While this study was in preparation, the induction of HIF-1α expression by PGE₂ treatment of PC-3ML human prostate cancer cells was reported (28). HIF-1α expression was induced by EP₂ and EP₄ but not EP₃ receptor-selective agonists, whereas the EP₁ receptor was not expressed. PD98059 inhibited PGE₂-induced HIF-1α expression. However, HIF-1α expression was induced within 4 h in PGE₂-treated PC-3ML cells (28). These results suggest that different signal transduction pathways are activated by PGE₂ in prostate and colon cancer cells, although MEK-ERK activation appears to play an essential role in both cases. The effect of PGE₂ in PC-3ML cells was attributed to stabilization of HIF-1α protein, but no data were presented to support this conclusion. Additional studies are required to address this issue.
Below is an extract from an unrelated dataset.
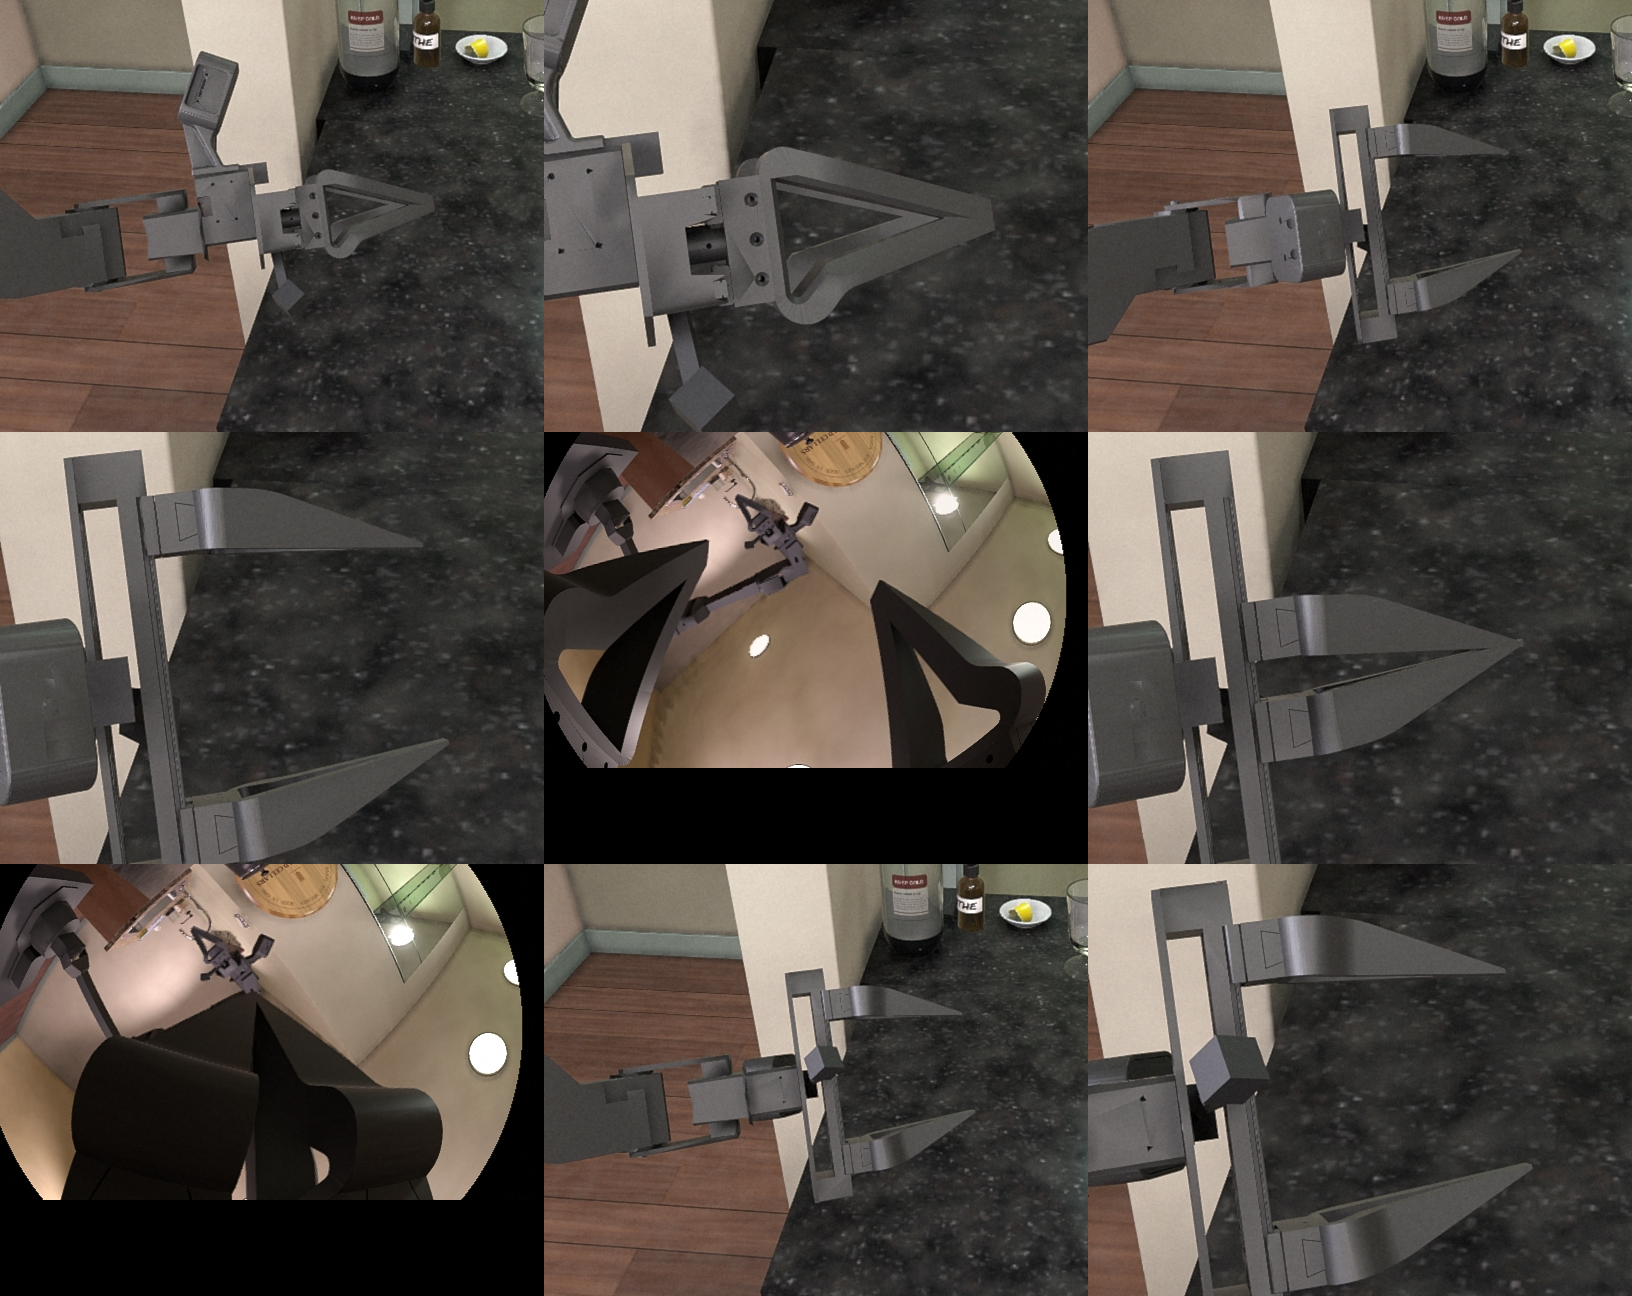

VEGF expression is induced in colon and other cancer cells as a result of hypoxia and multiple genetic alterations, including p53 and PTEN loss-of-function, RAS and SRC gain-of-function, and autocrine tyrosine kinase signaling pathways involving epidermal growth factor receptor, HER2^neu, and IGF-1R (29, 30, 31, 32, 33, 34, 35). In each case, VEGF gene expression is activated by HIF-1 (16, 17, 27, 36, 37, 38, 39). Based on the analysis of prostate cancer cells recently reported (28) and colon cancer cells presented in this study, this list can now be extended to include the increased VEGF expression resulting from COX2-generated PGE₂. COX2 inhibitors, either alone or in combination with traditional cancer therapies such as radiation, have antiangiogenic effects (5, 40). As in the case of the tyrosine kinase-signaling pathways described above, the antiangiogenic effects of COX2 inhibitors appear to be attributable in part to their inhibition of HIF-1α expression (28, 41). Efforts to identify small molecules that directly inhibit HIF-1 activity are under way (42), and such compounds may represent useful additions to the armamentarium of anticancer agents that target signal transduction pathways and angiogenesis.